FIRST JEHOVAH'S WITNESS CONVICT IN RUSSIA LEAVES FOR DENMARK AFTER RELEASE
Dennis Christensen and his wife have arrived safely in his native Denmark. This happened on the day following his release from a penal colony where the believer spent five years, Kasparov.ru was told by the European Association of Jehovah's Witnesses on 27 May.
Dennis arrived in Russia in 1995, aged 22, as a volunteer in order to help to construct a building for Jehovah's Witnesses outside St. Petersburg. In 1999 he settled in Murmansk, where he met his future wife, Irina.
Christensen received a permit for residence in the Russian Federation. The married couple moved to Orel, where Dennis was arrested on 25 May 2017.
This happened after the Russian Supreme Court, in April, ruled that the Administrative Center of Jehovah's Witnesses and its 395 local organizations were extremist. Security forces broke into a meeting for divine worship and arrested Christensen, accusing him of arranging the activity of an extremist organization.

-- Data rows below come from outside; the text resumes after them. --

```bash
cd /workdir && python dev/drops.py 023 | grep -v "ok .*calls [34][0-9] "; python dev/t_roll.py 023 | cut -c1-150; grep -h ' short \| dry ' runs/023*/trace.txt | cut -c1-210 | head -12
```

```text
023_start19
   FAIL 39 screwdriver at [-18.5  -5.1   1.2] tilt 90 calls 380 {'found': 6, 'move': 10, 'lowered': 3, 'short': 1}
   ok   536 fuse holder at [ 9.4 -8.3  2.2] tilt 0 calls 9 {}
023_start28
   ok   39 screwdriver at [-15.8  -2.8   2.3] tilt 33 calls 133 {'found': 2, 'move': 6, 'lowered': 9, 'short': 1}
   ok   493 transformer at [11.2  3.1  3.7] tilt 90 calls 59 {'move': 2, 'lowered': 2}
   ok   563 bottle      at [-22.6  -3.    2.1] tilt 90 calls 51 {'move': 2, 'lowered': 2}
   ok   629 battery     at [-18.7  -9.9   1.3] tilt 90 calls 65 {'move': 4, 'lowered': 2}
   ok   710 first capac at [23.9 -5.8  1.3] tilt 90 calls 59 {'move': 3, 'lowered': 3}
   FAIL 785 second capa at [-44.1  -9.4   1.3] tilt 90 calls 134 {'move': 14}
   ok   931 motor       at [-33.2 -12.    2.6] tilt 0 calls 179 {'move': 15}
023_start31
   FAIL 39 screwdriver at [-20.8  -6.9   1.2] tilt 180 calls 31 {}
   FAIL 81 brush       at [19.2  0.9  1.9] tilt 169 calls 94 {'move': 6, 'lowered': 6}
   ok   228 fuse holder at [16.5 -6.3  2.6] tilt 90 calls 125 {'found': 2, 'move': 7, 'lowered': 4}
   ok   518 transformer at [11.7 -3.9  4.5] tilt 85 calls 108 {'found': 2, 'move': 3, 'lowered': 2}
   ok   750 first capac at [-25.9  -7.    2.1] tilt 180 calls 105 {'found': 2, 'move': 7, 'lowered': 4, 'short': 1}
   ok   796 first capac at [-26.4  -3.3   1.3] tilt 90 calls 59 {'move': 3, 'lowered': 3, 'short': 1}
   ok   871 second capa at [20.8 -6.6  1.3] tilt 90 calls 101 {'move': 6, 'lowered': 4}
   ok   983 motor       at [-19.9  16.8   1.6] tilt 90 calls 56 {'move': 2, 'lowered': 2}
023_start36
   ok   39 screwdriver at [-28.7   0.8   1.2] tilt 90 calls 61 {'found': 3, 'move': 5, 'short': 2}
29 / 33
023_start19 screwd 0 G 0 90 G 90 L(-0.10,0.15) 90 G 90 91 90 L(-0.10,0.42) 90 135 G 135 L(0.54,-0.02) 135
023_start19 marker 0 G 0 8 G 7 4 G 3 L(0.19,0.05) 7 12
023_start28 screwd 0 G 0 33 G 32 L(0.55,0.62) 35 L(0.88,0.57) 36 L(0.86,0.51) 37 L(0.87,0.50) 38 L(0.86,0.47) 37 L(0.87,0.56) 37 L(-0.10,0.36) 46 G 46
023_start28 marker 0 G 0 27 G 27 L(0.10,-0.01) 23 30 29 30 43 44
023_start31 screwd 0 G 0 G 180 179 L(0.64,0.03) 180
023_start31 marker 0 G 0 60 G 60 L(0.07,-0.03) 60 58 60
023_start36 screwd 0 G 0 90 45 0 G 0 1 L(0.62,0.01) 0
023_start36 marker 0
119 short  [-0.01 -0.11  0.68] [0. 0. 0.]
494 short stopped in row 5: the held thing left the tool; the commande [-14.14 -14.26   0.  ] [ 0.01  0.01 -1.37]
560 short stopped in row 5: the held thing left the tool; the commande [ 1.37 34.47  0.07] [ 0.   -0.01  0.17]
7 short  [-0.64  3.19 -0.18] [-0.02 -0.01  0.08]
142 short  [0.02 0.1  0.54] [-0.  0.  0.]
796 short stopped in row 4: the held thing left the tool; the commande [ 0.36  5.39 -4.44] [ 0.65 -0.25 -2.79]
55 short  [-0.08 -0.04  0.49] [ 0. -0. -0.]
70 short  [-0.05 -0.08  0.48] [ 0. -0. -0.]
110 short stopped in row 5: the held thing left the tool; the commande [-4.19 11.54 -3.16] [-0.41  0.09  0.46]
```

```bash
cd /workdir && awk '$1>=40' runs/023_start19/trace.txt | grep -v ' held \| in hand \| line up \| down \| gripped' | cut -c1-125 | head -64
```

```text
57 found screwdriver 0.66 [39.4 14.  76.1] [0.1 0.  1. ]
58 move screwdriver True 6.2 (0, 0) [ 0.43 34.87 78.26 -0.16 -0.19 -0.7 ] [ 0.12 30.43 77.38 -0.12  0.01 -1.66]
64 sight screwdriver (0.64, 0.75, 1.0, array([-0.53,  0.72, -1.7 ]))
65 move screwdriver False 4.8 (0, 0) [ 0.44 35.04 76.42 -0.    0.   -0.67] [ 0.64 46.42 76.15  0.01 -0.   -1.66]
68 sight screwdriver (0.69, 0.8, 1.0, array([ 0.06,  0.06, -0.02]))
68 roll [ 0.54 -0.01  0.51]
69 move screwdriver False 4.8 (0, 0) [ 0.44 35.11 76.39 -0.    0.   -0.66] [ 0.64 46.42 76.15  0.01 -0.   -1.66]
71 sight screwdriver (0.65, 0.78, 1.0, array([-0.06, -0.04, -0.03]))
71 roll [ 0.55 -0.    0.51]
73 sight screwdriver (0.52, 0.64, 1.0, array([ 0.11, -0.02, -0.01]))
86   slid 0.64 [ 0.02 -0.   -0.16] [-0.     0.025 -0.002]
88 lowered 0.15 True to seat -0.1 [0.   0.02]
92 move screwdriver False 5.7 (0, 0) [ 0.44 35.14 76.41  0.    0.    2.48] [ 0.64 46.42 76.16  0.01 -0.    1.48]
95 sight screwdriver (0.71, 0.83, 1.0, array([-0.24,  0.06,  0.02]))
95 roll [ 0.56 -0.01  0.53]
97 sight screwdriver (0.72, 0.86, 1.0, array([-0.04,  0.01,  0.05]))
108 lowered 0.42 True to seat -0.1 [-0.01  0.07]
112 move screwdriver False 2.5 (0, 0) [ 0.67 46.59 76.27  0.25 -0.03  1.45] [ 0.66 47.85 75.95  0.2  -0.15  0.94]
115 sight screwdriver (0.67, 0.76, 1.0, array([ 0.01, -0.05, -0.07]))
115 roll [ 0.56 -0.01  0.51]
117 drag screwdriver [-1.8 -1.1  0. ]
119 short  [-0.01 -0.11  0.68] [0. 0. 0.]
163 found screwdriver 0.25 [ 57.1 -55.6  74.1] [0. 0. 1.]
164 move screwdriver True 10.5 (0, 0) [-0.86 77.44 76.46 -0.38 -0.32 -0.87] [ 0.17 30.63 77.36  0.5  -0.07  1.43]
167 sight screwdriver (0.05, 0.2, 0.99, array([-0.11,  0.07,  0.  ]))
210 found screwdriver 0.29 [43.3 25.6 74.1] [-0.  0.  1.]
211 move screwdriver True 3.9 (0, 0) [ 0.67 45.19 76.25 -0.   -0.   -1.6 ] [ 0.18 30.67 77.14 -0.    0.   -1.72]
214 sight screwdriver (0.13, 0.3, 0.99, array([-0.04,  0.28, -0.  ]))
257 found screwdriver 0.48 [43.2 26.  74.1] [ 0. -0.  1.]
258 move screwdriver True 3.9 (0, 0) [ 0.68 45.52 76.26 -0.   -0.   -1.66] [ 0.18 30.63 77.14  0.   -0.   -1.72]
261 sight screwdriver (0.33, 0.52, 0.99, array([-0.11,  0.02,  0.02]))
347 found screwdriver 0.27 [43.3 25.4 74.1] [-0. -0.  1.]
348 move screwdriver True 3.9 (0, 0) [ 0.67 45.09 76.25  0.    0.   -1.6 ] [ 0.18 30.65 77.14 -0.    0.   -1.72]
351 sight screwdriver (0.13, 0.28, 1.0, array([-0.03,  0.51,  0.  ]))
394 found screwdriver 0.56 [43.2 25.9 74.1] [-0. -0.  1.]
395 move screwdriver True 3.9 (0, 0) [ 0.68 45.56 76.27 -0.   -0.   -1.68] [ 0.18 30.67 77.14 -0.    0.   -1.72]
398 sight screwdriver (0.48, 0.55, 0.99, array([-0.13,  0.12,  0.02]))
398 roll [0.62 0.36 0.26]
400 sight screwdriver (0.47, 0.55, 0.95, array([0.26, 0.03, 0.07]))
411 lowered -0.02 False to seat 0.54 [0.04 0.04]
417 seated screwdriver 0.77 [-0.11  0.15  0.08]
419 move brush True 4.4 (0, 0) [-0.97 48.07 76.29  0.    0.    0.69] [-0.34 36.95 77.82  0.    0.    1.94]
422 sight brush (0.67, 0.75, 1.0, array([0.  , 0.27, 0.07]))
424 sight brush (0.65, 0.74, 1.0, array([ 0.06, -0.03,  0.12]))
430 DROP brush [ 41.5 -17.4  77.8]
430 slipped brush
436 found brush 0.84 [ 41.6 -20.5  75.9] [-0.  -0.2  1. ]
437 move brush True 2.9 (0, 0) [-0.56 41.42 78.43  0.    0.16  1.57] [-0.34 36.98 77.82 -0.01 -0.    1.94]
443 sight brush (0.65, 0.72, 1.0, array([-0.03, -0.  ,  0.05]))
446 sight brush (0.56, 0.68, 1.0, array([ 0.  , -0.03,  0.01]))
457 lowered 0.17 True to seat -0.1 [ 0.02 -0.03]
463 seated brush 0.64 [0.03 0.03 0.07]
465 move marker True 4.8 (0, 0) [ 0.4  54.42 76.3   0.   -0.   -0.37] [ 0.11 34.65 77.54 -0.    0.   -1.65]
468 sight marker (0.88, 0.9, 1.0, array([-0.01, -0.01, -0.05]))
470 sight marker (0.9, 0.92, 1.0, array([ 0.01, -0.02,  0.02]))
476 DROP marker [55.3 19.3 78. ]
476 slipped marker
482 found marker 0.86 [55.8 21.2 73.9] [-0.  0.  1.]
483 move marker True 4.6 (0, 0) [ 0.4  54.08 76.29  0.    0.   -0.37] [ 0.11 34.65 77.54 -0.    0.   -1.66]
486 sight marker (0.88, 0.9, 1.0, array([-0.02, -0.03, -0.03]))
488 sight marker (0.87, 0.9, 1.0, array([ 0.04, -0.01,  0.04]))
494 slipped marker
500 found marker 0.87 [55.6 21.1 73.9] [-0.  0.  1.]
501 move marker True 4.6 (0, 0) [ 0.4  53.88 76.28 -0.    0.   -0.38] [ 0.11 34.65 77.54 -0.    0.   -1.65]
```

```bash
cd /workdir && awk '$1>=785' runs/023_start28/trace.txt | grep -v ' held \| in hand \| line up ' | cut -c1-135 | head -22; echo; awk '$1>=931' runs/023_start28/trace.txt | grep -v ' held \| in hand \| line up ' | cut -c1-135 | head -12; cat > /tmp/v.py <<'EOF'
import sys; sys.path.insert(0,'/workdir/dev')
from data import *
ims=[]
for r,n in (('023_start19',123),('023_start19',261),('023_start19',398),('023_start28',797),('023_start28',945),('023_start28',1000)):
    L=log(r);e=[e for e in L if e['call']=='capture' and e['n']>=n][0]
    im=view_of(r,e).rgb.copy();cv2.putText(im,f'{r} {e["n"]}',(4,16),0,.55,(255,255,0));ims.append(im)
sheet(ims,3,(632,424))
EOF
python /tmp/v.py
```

He became the first Jehovah's Witness in contemporary Russia to wind up behind bars because of his faith.
The Danish embassy in Moscow regularly sent its representatives to a court in Orel, who tried to get Christensen transferred to house arrest and they offered to provide bail for him, but without success. The believer spent two years in a SIZO [pretrial detention cell] and three years in the Lgov prison colony. In the colony, Christensen frequently suffered unjustified punishments, in connection with which he spent a portion of the time in harsher conditions. He repeatedly asked for a substitution of a fine in place of a portion of his unserved time. The first time the court granted his request, but the prosecutor's office appealed this decision, and the prison administration put the believer in a punishment cell on fabricated charges.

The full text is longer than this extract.